Le D.O. en France s’adresse aux femmes entre 50 ans et 74 ans ayant un risque moyen de développer un cancer du sein (2,5 millions de dépistage chaque année) et consiste en la réalisation, tous les deux ans, d’un examen clinique mammaire ainsi que d’une mammographie en 2D. Le processus de double lecture, spécifique à la France, est réalisé pour chaque mammographie jugée normale ou présentant une image bénigne par le radiologue 1er lecteur. Seules les installations de mammographie numérique 2D (l’image acquise est bidimensionnelle) sont autorisées dans le D.O. depuis février 2019, avec l’une ou l’autre des deux technologies (2D-DR (plein champ) ou 2D-CR (à écran radio luminescent)).

La mammographie par tomosynthèse comporte une série de projections acquises selon différents angles (le couple source-détecteur décrivant un sur arc de cercle incomplet autour du sein), qui permet de reconstruire en trois dimensions l’image du sein grâce à un logiciel mathématique de reconstruction d’image. 


Principaux éléments pris en considération

La HAS a pris en considération :

  • le fardeau du cancer du sein en France,
  • la performance du D.O. en cours avec la mammographie numérique 2D,             
  • la performance de la mammographie numérique 3D seule ou en association à la 2D ou la 2Ds, 
  • le bénéfice attendu en termes de taux de détection des cancers, de taux de rappel, de faux positifs et de cancers de l’intervalle, 
  • l’impact des différentes procédures évaluées sur la dose d’exposition aux rayonnements ionisants,
  • les principales données issues de la revue de la littérature médico-économique,
  • les recommandations internationales, 
  • la position des membres du groupe de travail et de la CEESP.


Recommandations

Au terme de son évaluation, la HAS recommande l’intégration de la mammographie par tomosynthèse (3D) dans le dépistage organisé (D.O.) du cancer du sein, à condition qu’elle soit systématiquement associée à la reconstruction d’une image 2D synthétique (2Ds).
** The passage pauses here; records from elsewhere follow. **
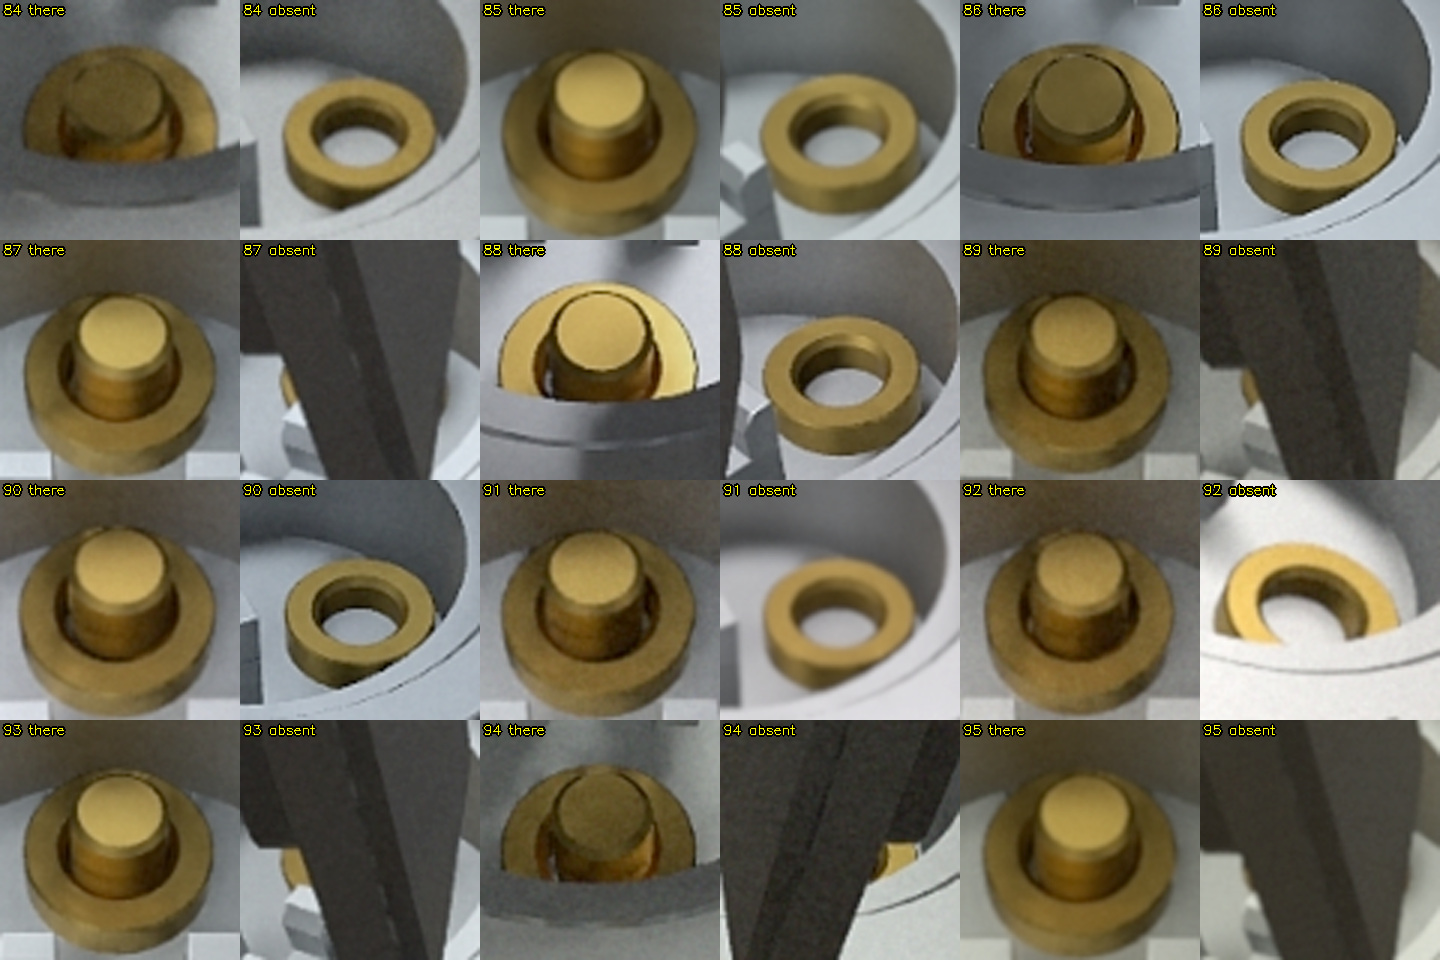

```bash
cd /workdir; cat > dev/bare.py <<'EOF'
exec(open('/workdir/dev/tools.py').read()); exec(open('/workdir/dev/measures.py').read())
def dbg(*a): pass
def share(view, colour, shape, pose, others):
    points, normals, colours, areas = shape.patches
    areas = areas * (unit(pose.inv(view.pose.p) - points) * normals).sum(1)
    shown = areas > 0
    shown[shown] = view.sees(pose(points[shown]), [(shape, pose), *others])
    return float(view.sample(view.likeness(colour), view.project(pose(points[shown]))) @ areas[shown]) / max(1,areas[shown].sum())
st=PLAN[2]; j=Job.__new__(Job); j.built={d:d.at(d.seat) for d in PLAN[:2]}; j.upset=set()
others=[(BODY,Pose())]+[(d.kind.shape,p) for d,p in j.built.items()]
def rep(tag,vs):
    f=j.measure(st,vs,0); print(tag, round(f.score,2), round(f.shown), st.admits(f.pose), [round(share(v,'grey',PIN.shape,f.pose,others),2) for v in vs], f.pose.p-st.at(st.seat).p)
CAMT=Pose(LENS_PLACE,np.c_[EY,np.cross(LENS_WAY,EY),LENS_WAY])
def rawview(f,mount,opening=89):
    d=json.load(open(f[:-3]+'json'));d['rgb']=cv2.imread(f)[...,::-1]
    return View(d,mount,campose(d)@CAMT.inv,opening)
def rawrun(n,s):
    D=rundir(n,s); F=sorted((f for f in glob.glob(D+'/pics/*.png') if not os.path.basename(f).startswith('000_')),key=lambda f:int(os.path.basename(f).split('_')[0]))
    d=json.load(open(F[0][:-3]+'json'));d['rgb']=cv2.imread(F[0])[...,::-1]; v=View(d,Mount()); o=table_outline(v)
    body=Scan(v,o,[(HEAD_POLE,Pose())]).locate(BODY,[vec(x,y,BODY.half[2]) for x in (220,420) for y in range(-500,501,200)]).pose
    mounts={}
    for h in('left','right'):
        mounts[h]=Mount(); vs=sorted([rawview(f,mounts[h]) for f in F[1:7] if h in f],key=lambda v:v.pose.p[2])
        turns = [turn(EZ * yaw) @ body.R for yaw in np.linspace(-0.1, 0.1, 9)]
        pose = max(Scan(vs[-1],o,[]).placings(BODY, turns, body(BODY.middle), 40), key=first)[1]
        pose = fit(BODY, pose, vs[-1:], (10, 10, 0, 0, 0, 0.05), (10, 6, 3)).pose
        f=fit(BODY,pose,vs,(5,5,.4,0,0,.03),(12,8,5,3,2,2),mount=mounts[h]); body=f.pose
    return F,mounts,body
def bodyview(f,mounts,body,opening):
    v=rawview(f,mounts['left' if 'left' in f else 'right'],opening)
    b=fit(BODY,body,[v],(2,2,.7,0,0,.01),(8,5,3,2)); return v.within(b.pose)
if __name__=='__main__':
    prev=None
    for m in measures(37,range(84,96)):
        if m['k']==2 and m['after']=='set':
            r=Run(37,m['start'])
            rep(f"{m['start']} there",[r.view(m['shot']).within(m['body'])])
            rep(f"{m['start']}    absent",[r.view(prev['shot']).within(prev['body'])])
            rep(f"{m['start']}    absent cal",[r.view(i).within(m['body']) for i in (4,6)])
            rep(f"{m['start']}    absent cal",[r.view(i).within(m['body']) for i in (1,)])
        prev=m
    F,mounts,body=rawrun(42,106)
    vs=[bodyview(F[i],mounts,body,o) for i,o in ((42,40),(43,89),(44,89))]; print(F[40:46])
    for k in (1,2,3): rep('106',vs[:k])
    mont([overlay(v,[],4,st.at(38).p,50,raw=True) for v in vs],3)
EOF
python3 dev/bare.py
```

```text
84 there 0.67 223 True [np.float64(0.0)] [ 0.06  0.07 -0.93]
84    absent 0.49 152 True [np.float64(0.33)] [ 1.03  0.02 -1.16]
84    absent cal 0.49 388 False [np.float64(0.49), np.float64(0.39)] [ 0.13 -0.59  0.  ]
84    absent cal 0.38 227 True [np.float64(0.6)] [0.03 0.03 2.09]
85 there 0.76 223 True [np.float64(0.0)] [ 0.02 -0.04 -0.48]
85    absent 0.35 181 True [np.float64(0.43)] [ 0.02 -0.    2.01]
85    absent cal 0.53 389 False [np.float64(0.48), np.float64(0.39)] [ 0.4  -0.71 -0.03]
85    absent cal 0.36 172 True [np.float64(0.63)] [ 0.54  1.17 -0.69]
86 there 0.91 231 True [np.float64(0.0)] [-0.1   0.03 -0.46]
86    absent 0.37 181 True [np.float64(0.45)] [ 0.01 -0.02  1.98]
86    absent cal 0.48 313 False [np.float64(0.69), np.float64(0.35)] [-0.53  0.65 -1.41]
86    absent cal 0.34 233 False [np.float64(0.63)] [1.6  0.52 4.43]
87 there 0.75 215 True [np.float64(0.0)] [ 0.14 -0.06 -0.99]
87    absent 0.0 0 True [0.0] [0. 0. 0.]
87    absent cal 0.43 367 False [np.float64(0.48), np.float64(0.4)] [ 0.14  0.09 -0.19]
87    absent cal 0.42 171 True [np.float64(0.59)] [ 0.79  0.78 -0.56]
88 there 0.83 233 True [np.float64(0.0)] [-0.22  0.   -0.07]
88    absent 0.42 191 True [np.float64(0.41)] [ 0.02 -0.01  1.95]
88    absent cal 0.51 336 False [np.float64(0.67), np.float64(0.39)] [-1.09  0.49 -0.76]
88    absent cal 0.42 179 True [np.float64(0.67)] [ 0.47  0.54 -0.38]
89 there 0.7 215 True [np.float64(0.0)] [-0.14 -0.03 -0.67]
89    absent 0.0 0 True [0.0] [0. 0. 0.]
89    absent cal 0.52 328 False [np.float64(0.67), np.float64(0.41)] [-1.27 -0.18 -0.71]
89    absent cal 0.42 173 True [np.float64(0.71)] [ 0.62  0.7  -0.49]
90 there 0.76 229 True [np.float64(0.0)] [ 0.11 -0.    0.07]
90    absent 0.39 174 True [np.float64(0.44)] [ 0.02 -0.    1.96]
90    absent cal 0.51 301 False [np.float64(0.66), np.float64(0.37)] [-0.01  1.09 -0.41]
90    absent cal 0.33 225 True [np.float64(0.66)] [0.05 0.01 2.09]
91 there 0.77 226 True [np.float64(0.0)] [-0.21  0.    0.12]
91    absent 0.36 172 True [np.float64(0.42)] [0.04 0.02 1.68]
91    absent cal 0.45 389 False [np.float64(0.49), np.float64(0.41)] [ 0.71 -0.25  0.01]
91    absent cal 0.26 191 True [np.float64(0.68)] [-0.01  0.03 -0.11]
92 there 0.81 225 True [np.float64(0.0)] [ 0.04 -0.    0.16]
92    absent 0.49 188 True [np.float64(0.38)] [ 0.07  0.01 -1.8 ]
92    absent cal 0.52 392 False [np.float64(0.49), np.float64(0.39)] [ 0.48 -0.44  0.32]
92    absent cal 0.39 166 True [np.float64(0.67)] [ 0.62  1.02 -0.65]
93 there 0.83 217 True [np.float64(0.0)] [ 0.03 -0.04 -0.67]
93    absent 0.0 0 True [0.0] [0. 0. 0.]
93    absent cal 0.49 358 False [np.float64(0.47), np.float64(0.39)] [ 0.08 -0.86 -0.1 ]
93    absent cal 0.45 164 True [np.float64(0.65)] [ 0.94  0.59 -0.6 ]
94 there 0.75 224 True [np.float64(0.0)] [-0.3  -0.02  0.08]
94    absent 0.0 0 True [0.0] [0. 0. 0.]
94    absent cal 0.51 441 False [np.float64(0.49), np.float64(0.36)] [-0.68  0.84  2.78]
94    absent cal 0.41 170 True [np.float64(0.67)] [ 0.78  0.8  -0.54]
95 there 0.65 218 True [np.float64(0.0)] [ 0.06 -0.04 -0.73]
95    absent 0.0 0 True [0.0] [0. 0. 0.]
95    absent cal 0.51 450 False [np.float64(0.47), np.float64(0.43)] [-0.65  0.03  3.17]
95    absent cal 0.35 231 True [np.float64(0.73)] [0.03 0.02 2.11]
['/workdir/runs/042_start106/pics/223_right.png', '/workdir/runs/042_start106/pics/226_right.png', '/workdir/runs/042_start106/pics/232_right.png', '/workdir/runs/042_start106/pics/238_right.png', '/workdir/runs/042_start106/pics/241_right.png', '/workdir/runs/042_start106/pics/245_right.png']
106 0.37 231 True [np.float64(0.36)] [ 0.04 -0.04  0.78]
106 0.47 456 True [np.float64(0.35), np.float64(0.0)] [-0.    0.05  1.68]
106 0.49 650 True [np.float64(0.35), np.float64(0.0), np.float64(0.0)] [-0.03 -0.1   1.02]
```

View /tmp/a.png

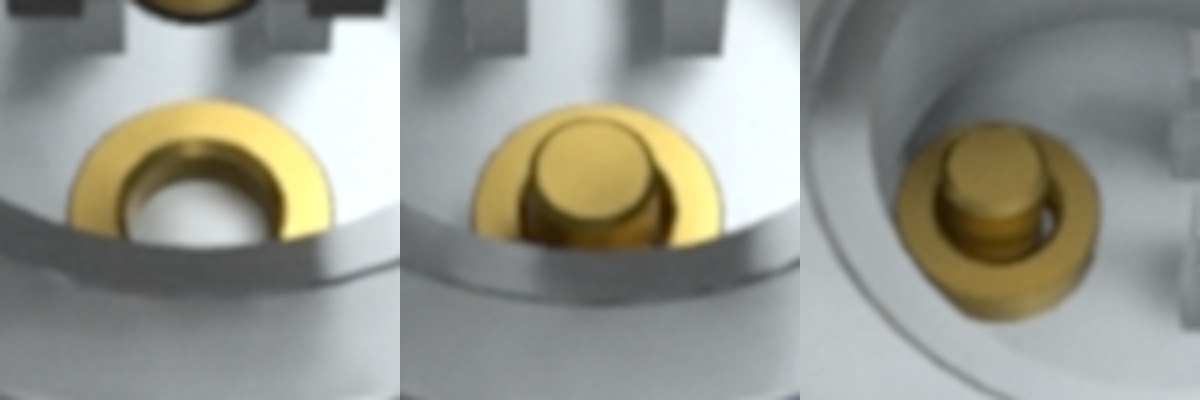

Cette procédure permet en effet d’améliorer les performances du D.O., sans pour autant augmenter la dose d’exposition aux rayonnements ionisants.  L’intégration de la procédure 3D/2Ds en remplacement de la 2D seule dans le D.O. reste toutefois conditionnée à la vérification de son opérationnalité dans le contexte du D.O. tel qu’il est organisé en France, notamment à la validation de la performance équivalente de la 2Ds seule en remplacement des images 2D pour la seconde lecture.  En parallèle de la vérification de ces prérequis indispensables au déploiement de la mammographie 3D+2Ds dans le D.O. sur l’ensemble du territoire national, la HAS recommande le maintien de la procédure en cours en 2022 fondée sur la mammographie numérique (2D-DR). A plus long terme, le développement de la dématérialisation et la résolution des problèmes de transfert d’images 3D et 2Ds permettra une utilisation de la 3D+2Ds tant en première qu’en deuxième lecture.

La HAS ne recommande pas l’usage de la 3D seule dans le D.O. puisqu’elle ne montre pas une performance améliorée au regard des données disponibles. En outre, la HAS ne recommande pas l’usage concomitant de la 3D et de la 2D qui, malgré une augmentation de la performance par rapport à la 2D seule, augmente l’exposition aux rayons X (le D.O. impliquant des actes répétés).

Par ailleurs, la HAS déplore la forte hétérogénéité des pratiques professionnelles et des mammographes utilisés dans le cadre du D.O. français (qu’il s’agisse des mammographes 2D ou 3D). Aussi, elle rappelle l’importance de respecter les spécifications en termes de performances techniques, cliniques et de sécurité définies par les autorités compétentes. Dans le cadre de ses missions, la HAS est prête à contribuer à l’élaboration de spécifications complémentaires de performances cliniques en DO et de protocoles afin d’homogénéiser les pratiques professionnelles.

Après validation de la recommandation de santé publique par le Collège de la HAS le 9 février 2023, une actualisation de la version en ligne a été réalisée le 6 avril 2023, conformément à la Décision n°2023.0168 du Collège de la HAS. Cette actualisation concerne principalement les prérequis à l’introduction de la mammographie par tomosynthèse dans le DO.